Deve-se usar a sensibilidade na hora de compor um enquadramento. Essa é a hora de deixar o artista fluir dentro de você, mas existem algumas regras que servem para ajudar nessa tarefa. A regra dos terços, por exemplo, diz para dividir o quadro em nove quadrantes iguais, usando duas linhas paralelas e igualmente espaçadas na horizontal e mais duas na vertical, e sugere posicionar o foco de interesse
- A)centralizado no quadro, com espaços iguais de todos os lados.
Errada, porque a regra dos terços evita justamente o centro perfeito e simétrico como padrão de composição.
- B)sobre alguns dos pontos de interseção ou sobre alguma das 4 linhas na hora de distribuir os objetos na cena.
Certa, porque a regra dos terços orienta o foco de interesse para os pontos de interseção ou ao longo das linhas imaginárias da grade.
- C)sempre nos quadrantes superiores.
Errada, porque a regra não manda colocar o foco sempre na parte superior do quadro.
- D)no quadro central.
Errada, porque “quadro central” contraria a lógica dos terços, que desloca o interesse do centro.

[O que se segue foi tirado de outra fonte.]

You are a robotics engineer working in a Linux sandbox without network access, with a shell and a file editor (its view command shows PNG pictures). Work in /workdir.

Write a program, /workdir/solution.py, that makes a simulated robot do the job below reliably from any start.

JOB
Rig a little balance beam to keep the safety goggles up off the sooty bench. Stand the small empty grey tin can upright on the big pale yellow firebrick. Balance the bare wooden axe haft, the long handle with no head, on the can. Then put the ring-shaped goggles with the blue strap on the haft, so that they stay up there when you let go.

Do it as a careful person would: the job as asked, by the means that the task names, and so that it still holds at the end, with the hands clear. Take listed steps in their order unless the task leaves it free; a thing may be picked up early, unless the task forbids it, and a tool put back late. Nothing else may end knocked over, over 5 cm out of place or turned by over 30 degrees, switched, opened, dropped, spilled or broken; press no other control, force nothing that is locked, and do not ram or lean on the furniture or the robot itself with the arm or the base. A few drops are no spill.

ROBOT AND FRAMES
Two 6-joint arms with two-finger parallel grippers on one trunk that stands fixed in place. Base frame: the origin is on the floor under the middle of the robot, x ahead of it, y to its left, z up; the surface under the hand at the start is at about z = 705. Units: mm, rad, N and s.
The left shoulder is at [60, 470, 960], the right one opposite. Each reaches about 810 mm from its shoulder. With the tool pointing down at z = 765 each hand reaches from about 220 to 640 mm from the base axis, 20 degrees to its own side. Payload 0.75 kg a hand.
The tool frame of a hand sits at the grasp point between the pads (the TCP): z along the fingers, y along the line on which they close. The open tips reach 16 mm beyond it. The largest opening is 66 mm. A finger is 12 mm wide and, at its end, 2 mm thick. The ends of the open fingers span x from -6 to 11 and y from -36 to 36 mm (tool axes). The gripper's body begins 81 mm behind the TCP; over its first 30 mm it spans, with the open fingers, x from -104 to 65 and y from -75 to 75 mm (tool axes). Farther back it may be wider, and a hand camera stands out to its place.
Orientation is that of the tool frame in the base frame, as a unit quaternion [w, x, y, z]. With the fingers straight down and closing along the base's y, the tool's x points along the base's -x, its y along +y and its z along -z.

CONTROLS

- E)sempre nos quadrantes inferiores.
Errada, porque a regra não fixa o elemento principal nos quadrantes inferiores.
Gabarito: B
A regra dos terços é um truque clássico de composição visual para deixar a imagem mais equilibrada e interessante. Em vez de colocar tudo no meio do quadro, você divide a cena em 9 partes iguais, com duas linhas horizontais e duas verticais, formando pontos de força na imagem. A ideia é guiar o olhar do espectador para onde importa mais, criando dinamismo sem parecer artificial. Na prática, o foco principal costuma ficar em um dos pontos de interseção dessas linhas ou ao longo delas. Isso vale muito em fotografia, cinema e audiovisual em geral, porque ajuda a evitar enquadramentos “duros” demais, em que o assunto fica travado no centro sem intenção estética clara. É uma regra de composição, não uma obrigação rígida: o bom operador de câmera sabe quando seguir e quando quebrar a regra com propósito. Por isso, o gabarito é a letra B. Ela descreve exatamente a orientação da regra dos terços: posicionar o interesse visual sobre alguns dos pontos de interseção ou sobre uma das linhas do quadro. As outras alternativas sugerem centralização ou posições fixas que não correspondem a essa técnica.